Colorwheel Toys

Interview – Scott Evans

Posted on: February 14, 2012

Scott Evans is the lead designer of the annual game for FIRST (For Inspiration and Recognition of Science and Technology) LEGO League (ages 9-14). After their dozen years of trying to hook young girls into science and engineering, we picked at Scott’s mind to learn any interesting findings that would be relevant for us.

Key Learnings:

  • Confirmed what we had previously gathered about girls: they like/respond to stories, animals, color, and style. However, one interesting thing to note was that “of course everyone likes animals, but girls tend toward nurturing more fluidly than boys do.” It isn’t only that girls like animals for their cuteness, but the nurturing side of girls adds to the appeal animals have to them.
  • In the LEGO league for ages 9-14, the ratio of boys to girls is 5 to 3. In the younger age group (ages 6-9), the ratio is pretty close to 50/50. This confirms our belief that this is the age group to target before social pressures begin to steer girls away from science and engineering.

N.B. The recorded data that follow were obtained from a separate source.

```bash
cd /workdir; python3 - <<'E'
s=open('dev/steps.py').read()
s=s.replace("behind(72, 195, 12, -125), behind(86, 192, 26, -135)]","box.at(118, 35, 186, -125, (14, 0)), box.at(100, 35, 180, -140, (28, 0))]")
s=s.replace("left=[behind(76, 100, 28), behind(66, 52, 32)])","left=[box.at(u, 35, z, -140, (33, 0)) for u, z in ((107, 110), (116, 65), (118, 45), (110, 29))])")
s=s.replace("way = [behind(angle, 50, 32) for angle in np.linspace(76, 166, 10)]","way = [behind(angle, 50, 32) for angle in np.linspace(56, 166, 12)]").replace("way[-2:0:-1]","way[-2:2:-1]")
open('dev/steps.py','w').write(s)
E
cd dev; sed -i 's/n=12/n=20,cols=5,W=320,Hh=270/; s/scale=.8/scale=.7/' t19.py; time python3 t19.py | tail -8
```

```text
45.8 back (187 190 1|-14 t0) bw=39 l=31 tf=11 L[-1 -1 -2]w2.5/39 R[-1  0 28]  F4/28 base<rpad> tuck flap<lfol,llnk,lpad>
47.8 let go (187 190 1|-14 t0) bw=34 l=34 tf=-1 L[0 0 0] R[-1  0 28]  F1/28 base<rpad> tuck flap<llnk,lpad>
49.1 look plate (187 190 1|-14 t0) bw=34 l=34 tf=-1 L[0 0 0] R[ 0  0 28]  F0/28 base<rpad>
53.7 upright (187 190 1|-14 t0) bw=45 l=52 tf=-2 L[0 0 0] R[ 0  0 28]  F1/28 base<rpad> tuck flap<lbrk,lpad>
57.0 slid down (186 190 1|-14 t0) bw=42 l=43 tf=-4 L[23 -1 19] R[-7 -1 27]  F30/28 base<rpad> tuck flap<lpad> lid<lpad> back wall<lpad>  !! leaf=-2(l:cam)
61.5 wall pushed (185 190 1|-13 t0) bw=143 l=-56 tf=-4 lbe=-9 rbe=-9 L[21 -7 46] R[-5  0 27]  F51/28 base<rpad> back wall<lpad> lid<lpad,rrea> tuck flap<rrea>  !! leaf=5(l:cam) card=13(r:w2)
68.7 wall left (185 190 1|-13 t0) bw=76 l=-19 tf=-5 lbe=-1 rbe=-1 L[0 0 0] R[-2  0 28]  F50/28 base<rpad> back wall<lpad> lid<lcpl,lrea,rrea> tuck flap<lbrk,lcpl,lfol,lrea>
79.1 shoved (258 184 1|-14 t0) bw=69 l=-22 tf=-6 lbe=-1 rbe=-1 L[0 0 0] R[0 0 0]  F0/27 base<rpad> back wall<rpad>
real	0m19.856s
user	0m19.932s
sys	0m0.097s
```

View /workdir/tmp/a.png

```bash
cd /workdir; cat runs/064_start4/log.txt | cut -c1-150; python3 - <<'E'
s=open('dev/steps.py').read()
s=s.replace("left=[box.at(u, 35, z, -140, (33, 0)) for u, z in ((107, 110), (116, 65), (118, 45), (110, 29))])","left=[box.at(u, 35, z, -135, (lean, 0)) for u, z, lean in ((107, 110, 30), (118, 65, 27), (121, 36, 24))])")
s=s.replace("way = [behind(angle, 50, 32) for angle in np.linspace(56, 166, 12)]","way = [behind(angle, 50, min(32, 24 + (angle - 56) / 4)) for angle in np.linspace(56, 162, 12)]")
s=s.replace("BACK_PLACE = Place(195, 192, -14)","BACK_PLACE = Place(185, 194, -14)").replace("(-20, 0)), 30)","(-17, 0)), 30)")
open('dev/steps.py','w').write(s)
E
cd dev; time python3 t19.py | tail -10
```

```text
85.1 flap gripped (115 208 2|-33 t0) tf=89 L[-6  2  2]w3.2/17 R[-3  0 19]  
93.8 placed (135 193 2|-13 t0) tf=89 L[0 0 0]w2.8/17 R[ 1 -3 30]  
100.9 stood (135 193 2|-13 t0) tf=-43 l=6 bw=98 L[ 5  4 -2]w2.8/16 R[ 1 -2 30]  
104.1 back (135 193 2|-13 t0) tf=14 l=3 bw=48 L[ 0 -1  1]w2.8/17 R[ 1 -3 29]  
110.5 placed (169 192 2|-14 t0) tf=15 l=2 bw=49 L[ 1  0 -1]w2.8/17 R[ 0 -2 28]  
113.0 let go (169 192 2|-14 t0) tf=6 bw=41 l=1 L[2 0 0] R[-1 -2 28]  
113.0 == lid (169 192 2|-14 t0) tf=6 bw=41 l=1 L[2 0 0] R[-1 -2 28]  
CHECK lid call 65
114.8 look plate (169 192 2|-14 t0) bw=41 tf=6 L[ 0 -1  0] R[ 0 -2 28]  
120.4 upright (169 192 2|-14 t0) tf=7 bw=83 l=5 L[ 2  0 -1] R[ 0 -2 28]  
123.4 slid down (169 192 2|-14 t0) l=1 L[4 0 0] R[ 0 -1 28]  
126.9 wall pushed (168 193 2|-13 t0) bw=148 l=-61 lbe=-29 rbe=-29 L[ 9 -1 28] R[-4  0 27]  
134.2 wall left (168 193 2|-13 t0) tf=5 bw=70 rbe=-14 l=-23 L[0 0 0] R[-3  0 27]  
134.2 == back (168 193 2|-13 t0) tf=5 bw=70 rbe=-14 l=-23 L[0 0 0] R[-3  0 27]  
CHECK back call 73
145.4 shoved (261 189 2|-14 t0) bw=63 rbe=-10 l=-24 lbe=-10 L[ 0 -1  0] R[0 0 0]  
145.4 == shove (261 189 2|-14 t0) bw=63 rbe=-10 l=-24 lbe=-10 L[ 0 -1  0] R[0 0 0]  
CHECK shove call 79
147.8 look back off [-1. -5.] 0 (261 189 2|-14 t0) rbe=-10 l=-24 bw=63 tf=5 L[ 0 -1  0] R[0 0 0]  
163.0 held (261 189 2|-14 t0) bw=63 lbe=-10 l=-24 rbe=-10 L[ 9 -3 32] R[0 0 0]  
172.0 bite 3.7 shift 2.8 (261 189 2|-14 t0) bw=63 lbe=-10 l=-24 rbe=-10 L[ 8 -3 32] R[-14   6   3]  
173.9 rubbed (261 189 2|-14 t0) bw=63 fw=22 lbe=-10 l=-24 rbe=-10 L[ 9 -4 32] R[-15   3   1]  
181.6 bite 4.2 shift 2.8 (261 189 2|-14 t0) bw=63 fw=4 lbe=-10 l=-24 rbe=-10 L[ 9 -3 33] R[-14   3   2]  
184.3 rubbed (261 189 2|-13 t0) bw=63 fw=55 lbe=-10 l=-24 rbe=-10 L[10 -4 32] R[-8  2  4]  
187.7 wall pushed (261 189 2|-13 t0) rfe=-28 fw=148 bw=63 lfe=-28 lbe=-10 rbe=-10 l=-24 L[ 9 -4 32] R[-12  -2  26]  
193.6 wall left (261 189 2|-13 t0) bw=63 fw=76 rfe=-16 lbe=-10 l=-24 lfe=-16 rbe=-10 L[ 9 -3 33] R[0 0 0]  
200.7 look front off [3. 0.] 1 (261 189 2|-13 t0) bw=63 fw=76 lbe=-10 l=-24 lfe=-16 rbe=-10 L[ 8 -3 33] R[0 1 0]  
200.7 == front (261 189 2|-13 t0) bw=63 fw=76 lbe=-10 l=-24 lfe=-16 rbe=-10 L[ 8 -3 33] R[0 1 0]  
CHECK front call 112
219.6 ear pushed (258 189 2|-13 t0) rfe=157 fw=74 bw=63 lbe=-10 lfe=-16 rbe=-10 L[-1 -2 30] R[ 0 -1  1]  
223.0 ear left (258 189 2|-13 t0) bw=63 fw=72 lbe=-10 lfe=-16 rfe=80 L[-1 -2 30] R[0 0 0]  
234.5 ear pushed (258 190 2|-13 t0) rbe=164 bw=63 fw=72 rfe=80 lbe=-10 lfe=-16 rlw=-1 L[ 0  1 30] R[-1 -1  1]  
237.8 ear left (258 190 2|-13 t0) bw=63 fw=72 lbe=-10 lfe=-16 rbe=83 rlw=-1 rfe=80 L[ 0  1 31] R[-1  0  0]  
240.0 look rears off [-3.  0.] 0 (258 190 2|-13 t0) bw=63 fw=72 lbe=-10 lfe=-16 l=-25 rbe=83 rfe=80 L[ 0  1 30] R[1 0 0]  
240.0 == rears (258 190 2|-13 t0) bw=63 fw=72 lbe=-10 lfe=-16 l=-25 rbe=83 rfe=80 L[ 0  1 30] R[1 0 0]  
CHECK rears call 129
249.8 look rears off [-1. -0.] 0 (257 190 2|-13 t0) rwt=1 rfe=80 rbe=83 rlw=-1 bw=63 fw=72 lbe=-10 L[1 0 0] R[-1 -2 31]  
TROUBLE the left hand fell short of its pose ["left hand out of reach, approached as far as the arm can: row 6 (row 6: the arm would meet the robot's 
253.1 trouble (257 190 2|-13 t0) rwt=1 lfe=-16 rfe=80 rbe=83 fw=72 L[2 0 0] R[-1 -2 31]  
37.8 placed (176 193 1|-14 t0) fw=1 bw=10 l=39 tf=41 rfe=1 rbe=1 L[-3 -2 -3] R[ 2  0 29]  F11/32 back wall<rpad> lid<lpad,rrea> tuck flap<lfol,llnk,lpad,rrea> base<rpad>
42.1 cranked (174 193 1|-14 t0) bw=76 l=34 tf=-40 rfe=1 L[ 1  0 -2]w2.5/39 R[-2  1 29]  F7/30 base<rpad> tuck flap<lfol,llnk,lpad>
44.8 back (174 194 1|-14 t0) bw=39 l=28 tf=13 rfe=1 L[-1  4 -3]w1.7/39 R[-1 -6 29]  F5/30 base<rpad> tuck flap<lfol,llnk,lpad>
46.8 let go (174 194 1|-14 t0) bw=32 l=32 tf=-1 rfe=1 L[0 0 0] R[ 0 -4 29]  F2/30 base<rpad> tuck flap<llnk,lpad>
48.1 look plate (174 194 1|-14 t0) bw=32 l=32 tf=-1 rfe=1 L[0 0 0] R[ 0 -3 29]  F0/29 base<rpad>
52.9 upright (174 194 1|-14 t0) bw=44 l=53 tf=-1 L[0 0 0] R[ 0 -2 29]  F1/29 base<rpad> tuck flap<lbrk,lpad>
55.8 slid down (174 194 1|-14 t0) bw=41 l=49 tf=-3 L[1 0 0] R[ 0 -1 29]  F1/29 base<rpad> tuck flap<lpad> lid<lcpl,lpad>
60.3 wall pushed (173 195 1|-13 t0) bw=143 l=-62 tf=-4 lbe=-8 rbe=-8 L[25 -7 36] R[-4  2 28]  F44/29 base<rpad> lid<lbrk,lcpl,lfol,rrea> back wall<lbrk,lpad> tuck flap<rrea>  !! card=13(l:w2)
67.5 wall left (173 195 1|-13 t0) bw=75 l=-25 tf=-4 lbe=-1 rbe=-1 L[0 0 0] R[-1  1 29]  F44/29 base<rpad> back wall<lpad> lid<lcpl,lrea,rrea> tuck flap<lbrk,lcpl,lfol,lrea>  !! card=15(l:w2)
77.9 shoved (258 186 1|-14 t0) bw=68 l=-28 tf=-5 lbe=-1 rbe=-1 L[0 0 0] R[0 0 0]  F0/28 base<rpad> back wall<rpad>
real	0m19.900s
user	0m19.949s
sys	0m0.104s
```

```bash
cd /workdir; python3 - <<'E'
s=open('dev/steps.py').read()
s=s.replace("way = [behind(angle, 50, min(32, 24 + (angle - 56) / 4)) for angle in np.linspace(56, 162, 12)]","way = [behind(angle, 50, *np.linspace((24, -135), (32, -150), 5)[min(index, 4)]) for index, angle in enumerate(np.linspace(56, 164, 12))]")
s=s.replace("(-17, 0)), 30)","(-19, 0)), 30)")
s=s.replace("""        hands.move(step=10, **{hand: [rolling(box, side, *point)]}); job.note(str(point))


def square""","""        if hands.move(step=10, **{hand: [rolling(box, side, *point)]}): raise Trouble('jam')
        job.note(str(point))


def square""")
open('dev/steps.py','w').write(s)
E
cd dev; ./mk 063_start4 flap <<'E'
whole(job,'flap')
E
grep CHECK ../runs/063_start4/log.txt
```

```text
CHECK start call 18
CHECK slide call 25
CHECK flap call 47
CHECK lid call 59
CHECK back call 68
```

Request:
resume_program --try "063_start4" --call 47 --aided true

Additionally, they observed that “the age of 13 is when girls start to have a diminished interest in math and science on average.”
  • Integrating animals into the games can be as easy as simply placing animals on the field, but “it’s better if I put the animals in the position to be cared for, protected, or saved,” once again referencing the nurturing side of girls.
  • In terms of using stories to hook girls into the game, he bring the missions into context. For example, instead of making a mission “to get the ball off the shelf,” a better way to phrase it is “get the person out of the burning building.” Furthermore, the best thing he can say is “get Marcy, 22, who just got married, and her kitten, to safety.” The added details to the stories makes the games more tangible to girls.
  • Perhaps the best response they ever had to a game was about “identifying with people with disabilities, and coming up with ways to improve their lives.” On the other hand, the worst they ever had was about nanotechnology. While both games involved designing and programming a robot to complete an obstacle course, one fit much easier under a “feel-good umbrella.”